Der Britisches Pfund (GBP) gibt am Mittwoch gegenüber dem US-Dollar (USD) nach, wobei der Greenback aufgrund der Abwärtsbewegung leichte Unterstützung findet Liquidität während der verkürzten US-Feriensitzung. Zum Zeitpunkt des Verfassens dieses Artikels handelt GBP/USD um die 1,3500 und gibt leicht nach, nachdem es kurzzeitig ein Intraday-Hoch bei 1,3534 erreicht hatte, den höchsten Stand seit dem 19. September.
Die Märkte reagierten gedämpft auf die jüngsten wöchentlichen US-Arbeitsmarktdaten, die gemischte Signale lieferten. Anfänglich Anträge auf Arbeitslosenunterstützung sank von 224.000 in der Vorwoche auf 214.000 und lag damit unter der Marktprognose von 223.000. Unterdessen stiegen die Anträge auf fortlaufende Arbeitslosenunterstützung von 1,885 Millionen auf 1,923 Millionen, während der Vierwochendurchschnitt der Erstanträge von 217,5.000 auf 216,75.000 sank.
Trotz einer kurzfristigen Erholung steht der US-Dollar weiterhin unter anhaltendem Druck, da die Erwartung einer weiteren Lockerung der Geldpolitik durch die Federal Reserve (Fed) bis 2026 den Greenback weiterhin belastet und das GBP/USD-Paar weiterhin gut unterstützt. Der US-Dollar-Index (DXY), der den Greenback gegenüber einem Korb aus sechs Hauptwährungen misst, liegt bei etwa 97,95 und damit knapp über seinem niedrigsten Stand seit dem 3. Oktober.

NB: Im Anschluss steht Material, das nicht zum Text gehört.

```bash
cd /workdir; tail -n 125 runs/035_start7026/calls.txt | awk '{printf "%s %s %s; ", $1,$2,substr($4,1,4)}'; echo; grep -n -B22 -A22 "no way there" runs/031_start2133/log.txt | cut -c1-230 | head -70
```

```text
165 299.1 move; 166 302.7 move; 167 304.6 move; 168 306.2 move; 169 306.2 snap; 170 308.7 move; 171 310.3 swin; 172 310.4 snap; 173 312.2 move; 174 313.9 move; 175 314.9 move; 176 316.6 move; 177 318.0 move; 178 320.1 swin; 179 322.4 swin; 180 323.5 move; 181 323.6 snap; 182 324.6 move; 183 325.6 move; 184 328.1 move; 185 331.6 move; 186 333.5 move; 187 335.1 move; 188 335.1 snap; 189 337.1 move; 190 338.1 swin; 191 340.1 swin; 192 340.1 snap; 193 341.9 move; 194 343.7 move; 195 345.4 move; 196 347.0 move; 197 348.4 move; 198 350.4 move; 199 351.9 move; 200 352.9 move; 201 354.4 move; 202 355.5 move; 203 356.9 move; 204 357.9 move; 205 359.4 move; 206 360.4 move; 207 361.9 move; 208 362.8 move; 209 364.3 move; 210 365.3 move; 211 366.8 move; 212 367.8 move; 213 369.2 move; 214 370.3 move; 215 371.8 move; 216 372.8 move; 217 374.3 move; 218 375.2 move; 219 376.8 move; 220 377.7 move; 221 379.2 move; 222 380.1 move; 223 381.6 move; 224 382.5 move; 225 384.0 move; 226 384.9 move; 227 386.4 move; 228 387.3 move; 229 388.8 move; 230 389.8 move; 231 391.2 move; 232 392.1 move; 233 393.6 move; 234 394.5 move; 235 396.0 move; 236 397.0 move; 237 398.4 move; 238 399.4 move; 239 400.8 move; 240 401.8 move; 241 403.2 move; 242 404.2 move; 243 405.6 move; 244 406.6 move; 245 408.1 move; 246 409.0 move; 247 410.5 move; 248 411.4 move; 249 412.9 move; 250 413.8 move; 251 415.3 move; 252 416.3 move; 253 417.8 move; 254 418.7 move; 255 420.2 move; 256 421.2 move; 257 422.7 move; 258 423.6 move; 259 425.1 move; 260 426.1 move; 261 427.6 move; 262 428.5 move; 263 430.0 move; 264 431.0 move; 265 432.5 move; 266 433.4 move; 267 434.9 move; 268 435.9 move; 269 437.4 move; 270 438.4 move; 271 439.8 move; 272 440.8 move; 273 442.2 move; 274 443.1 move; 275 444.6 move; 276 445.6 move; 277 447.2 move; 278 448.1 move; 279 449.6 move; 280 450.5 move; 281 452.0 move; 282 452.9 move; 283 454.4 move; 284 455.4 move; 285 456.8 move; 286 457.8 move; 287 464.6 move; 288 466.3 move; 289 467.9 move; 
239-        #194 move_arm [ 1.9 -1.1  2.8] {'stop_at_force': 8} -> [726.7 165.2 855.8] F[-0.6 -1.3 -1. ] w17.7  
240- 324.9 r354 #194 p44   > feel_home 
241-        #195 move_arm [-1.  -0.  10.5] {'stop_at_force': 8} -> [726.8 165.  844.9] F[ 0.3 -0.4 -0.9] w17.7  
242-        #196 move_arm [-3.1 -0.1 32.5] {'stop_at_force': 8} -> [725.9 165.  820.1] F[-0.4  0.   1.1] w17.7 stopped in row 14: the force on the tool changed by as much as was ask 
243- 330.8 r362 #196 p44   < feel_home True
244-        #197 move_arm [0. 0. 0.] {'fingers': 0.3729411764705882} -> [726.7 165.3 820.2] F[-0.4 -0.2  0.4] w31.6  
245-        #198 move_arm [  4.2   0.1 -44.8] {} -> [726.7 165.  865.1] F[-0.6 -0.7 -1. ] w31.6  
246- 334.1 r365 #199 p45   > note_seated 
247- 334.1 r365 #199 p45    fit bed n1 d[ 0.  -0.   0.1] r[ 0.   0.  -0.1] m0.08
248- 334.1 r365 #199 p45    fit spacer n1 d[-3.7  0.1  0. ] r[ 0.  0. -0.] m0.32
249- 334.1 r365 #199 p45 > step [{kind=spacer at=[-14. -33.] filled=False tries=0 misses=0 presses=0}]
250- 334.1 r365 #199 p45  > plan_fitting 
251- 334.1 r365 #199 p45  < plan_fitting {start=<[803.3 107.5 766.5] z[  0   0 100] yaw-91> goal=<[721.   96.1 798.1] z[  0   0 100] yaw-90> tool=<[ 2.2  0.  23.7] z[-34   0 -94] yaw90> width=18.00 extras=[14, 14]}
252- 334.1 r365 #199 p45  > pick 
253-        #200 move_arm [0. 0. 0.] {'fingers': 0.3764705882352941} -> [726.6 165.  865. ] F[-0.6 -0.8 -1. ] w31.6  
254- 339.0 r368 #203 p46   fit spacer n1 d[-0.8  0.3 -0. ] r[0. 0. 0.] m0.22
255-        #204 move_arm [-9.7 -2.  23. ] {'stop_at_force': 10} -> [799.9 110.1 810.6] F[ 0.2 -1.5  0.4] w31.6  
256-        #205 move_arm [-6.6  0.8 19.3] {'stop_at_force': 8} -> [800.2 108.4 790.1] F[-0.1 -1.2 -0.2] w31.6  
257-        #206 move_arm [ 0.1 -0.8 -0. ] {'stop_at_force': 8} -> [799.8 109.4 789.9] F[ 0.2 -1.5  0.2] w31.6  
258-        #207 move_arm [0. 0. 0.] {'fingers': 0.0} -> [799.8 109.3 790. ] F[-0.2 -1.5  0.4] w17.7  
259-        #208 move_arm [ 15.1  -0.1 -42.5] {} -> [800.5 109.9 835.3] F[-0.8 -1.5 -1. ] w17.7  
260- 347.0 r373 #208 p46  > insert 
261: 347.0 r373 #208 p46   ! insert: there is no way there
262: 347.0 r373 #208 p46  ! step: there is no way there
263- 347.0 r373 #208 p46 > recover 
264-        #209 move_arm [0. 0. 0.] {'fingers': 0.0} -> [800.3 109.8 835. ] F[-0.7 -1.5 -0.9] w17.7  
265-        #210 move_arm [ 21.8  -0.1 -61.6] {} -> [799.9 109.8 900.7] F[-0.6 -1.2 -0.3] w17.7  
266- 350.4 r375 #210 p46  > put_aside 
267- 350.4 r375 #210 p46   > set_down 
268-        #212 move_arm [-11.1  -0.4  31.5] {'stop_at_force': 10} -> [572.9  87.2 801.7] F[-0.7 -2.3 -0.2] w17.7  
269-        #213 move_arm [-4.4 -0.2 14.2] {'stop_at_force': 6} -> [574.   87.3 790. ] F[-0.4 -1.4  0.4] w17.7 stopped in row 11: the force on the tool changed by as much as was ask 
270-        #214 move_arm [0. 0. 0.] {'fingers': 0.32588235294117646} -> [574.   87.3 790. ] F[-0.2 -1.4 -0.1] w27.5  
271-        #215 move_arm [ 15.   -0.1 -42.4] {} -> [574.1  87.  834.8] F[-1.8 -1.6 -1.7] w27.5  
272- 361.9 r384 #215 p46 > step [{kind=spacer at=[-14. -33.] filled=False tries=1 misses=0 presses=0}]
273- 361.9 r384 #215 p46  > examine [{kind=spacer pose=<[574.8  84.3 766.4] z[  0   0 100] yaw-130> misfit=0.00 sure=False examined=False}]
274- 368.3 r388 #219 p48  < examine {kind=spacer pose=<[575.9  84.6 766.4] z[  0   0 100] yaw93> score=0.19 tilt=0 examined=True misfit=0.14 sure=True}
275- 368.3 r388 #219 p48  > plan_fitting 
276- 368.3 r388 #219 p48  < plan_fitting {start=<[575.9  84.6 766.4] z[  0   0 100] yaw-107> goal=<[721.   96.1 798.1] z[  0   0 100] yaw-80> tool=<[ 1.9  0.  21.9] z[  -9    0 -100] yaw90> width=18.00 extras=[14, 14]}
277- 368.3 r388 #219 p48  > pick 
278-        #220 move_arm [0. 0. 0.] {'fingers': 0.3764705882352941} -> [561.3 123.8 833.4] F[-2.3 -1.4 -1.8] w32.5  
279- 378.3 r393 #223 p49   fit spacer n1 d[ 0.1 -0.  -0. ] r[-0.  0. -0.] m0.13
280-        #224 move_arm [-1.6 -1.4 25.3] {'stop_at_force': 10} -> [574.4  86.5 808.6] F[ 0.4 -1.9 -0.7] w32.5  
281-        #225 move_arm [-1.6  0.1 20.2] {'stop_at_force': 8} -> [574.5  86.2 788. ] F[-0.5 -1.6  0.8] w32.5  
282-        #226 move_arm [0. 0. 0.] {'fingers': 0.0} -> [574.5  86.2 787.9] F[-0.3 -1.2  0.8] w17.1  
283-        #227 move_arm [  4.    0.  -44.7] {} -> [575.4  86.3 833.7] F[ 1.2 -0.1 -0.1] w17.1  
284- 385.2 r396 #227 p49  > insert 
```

Die Märkte gehen allgemein davon aus, dass die Fed die Zinssätze auf ihrer Januar-Sitzung unverändert lassen wird, wobei das CME FedWatch Tool nur eine Wahrscheinlichkeit von 13 % für eine Zinssenkung anzeigt. Nach der geldpolitischen Entscheidung im Dezember sagte Fed-Chef Jerome Powell, die Zentralbank sei „gut aufgestellt, um abzuwarten, wie sich die Wirtschaft entwickelt.“ Dennoch erwarten die Anleger eine Rückkehr zur Lockerung im späteren Jahresverlauf, da die Märkte derzeit zwei Zinssenkungen im Jahr 2026 einpreisen.
Auf britischer Seite bleiben die geldpolitischen Aussichten im Großen und Ganzen unterstützend für das Pfund Sterling. Es wird erwartet, dass die Bank of England (BoE) im Jahr 2026 vorsichtig vorgehen wird, nachdem sie auf ihrer Sitzung im Dezember signalisiert hatte, dass die Zinssätze zwar im Laufe der Zeit sinken könnten, künftige politische Entscheidungen aber „enger werden“, was die Erwartungen eines aggressiven Lockerungszyklus dämpft.
Prognosen von UBS zufolge dürfte die BoE im Jahr 2026, möglicherweise in der ersten Jahreshälfte, zwei weitere Zinssenkungen um 25 Basispunkte vornehmen, was den Leitzins in Richtung etwa 3,25 % bringen würde. UBS fügt hinzu, dass die anhaltende Inflation im Dienstleistungssektor und das immer noch hohe Lohnwachstum das Tempo der Lockerung verlangsamen könnten.